Là, un tapis roulant déplace les visiteurs autour des gigantesques bassins, sur un fond marin oxygéné que l'on explore sous les silhouettes glissantes des raies et des requins.
Outre les couleurs des poissons et des coraux, les saris des femmes indiennes et les baju-melayus des dames malaisiennes. Le mélange forme un écosystème improbable que nous nous amusons à étudier pendant que les familles se photographient et se filment avec leurs spécimens préférés.
De retour à la surface, il y a d'autres mondes à démêler : le parc aux papillons, le jardin des insectes et le Pays des Volcans, décoré de motifs et de thèmes mayas.
De temps à autre, certains de ces domaines thématiques s'usent ou subissent des revers et sont remplacés par d'autres. C'est ce qui est arrivé à Fantasy Island qui, deux accidents mortels plus tard, a fermé ses portes.
Nous jetons également un coup d'œil à la Tiger Sky Tower, qui nous émerveille avec un panorama à 360º sur Singapour, la Malaisie et l'extrémité nord brisée de l'archipel de Sumatra, cette dernière étant l'escale asiatique d'où nous sommes arrivés il y a quelques jours.
Nous reprenions encore de l'énergie de la longue aventure indonésienne que, côté fatigue, la chaleur et la forte humidité de Singapour n'avaient fait que prolonger. Ainsi, nous profitons de plusieurs expériences innovantes dans un SPA excentrique.

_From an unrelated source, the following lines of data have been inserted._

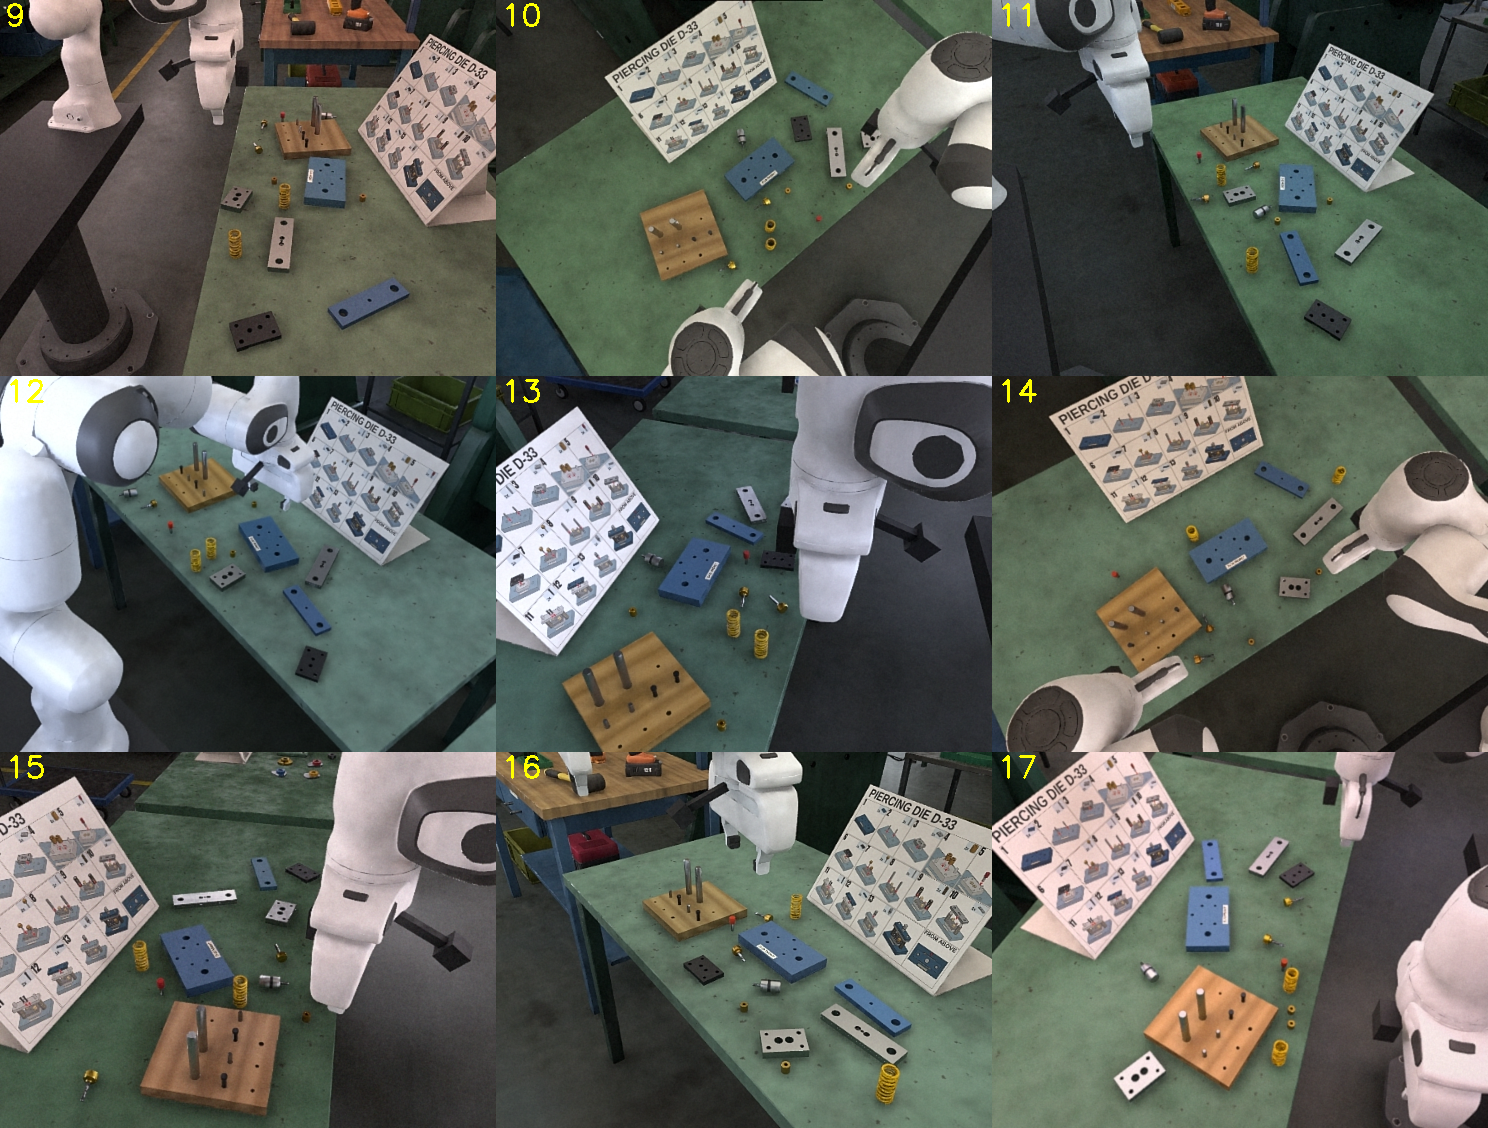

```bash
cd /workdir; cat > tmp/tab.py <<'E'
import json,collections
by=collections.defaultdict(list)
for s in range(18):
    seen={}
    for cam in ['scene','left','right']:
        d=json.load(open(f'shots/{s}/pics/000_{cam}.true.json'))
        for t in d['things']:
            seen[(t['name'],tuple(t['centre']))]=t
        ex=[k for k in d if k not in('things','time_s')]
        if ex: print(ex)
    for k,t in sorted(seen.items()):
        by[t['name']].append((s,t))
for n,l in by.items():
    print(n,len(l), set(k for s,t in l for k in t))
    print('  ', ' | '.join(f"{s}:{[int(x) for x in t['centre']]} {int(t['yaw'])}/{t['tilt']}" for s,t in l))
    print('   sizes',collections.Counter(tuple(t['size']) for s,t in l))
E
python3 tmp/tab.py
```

Podologie excentrique de Sentosa Fish SPA
Et nous avons cédé pour rejoindre un groupe d'amis échangeant des cris hystériques les pieds plongés dans un aquarium plein de poissons Griffe Rufa. Juste pour gâcher leur fête.
A l'entrée, on ne voit qu'une place dans le coin opposé du réservoir. C'est là que nous sommes assis.
Nous avons commencé à dialoguer avec les indigènes jusqu'à ce que, sans le vouloir, nous provoquions une injustice inattendue : « Oh, ça ne peut pas être comme ça !! C'est vous qui les gardez tous ??“
Ayant marché pendant des mois en sandales de marche, nos pieds ont été brûlés par le soleil. Le poisson a préféré le nôtre aux blancs immaculés des adolescents. Ils se sont déplacés à nos côtés d'un coup d'œil.
La journée se termine tôt au-dessus de l'équateur et cette ligne de démarcation de la Terre passe juste en dessous de Singapour.
Nous avons laissé le bâtiment exquis. Nous partons à la découverte d'autres coins de l'île, Fort Siloso, la plage homonyme et le Palawan qui tire son nom d'un sous-archipel au sud de la Philippines, qui sait, aussi une partie de votre sable.
Là, la finale d'un concours de boogie égaye des dizaines d'enfants qui dansent, en maillot de bain, sur une musique stridente. C'est plus de bruit et de mouvement que ce que nous sommes prêts à accepter et le sens malais de Sentosa a promis.
On s'éloigne de la concurrence. Nous avons regardé les pétroliers et les cargos contre le coucher de soleil qui a peint le vaste détroit de Singapour.